Antes do dilúvio, “viu o SENHOR… que toda imaginação dos pensamentos [do] coração [do homem] era só má continuamente”. Após o dilúvio, ele disse: “Não tornarei mais a amaldiçoar a terra por causa do homem, porque a imaginação do coração do homem é má desde a sua meninice”. Possivelmente isso significa que não adianta enviar um segundo dilúvio porque as inundações não podem curar a raça humana; mas se esta não é a explicação correta da cláusula, ainda assim afirma que o coração do homem é mau desde a meninice. De fato, “em iniquidade fui formado, e em pecado me concebeu minha mãe”.

Portanto, é impossível para o homem natural ou não regenerado agradar a Deus. Ele é incapaz de fazer qualquer bem espiritual. Até a lavoura dos ímpios é pecado: não que revirar o solo seja pecado, mas que a moralidade de um ato não pode ser julgada à parte de sua motivação, e a motivação dos ímpios é sempre perversa. O homem então é totalmente depravado. Totalmente não no sentido de que todo homem comete todos os pecados, nem que todo homem, ou qualquer homem, seja o mais perverso possível, mas no sentido de que todos os seus atos são maus e que nenhuma “parte”, função, ato ou estado escapa da corrupção do pecado. No entanto, se é assim, o homem ainda pode ser a imagem de Deus?
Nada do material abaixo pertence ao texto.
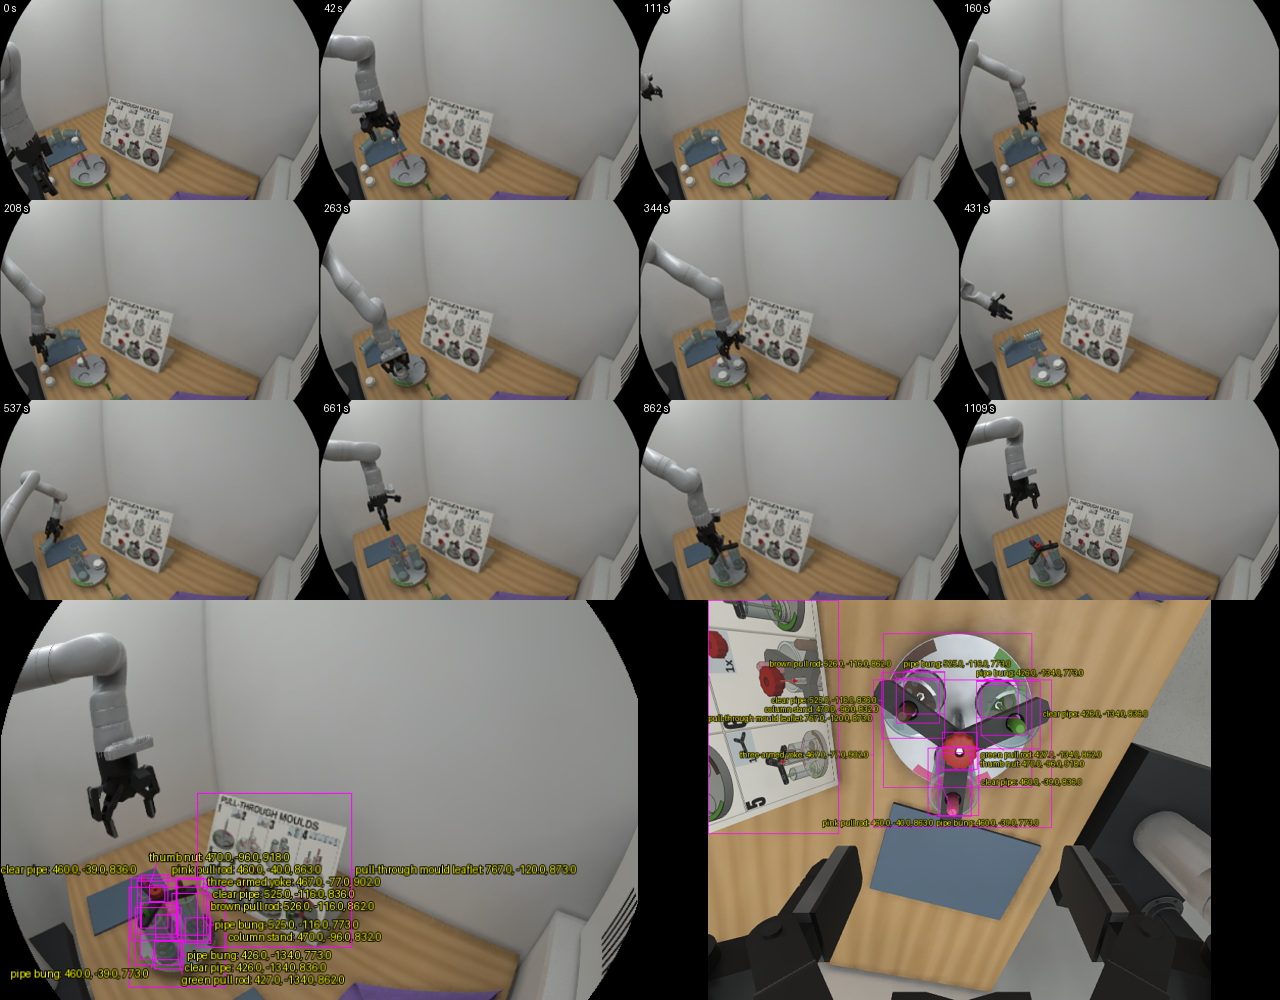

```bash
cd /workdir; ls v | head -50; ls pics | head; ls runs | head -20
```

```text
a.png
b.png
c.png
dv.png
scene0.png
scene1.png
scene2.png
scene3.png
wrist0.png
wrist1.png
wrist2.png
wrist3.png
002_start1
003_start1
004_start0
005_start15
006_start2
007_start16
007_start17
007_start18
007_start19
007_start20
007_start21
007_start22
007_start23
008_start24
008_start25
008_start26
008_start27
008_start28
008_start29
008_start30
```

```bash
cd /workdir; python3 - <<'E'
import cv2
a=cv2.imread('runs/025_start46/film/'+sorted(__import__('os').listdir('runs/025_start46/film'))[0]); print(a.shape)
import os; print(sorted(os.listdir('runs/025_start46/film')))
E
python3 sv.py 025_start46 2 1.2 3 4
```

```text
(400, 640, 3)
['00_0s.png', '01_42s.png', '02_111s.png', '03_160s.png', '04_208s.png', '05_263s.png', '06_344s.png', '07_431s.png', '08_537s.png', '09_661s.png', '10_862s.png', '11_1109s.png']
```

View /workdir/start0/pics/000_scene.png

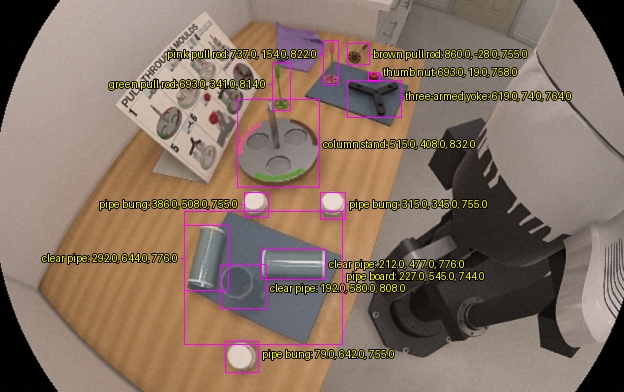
Sim, a imagem ainda está lá. Por mais paradoxal que possa parecer, o homem não poderia ser o pecador que é se ele ainda não fosse a imagem de Deus. Pecar pressupõe racionalidade e decisão voluntária. Os animais não podem pecar. O pecado, portanto, requer a imagem de Deus porque o homem é responsável por seus pecados. Se não houvesse responsabilidade, não poderia haver nada propriamente chamado de pecado. O pecado é uma ofensa contra Deus, e Deus nos chama a prestar contas. Se não fôssemos responsáveis ​​perante Deus, o arrependimento seria inútil e até sem sentido. A reprovação e o inferno também seriam impossíveis.

Mas se dissermos tudo isso, não nos amarramos em nós teológicos? Se reconhecemos que estamos mortos no pecado, não devemos afirmar que a imagem foi totalmente perdida (e então não poderíamos mais pecar), ou que a imagem tem partes e que a maioria de suas partes, ou pelo menos as partes mais importantes foram perdidas (destruindo assim a unidade da pessoa), ou finalmente devemos retratar a doutrina da depravação total e minimizar o pecado?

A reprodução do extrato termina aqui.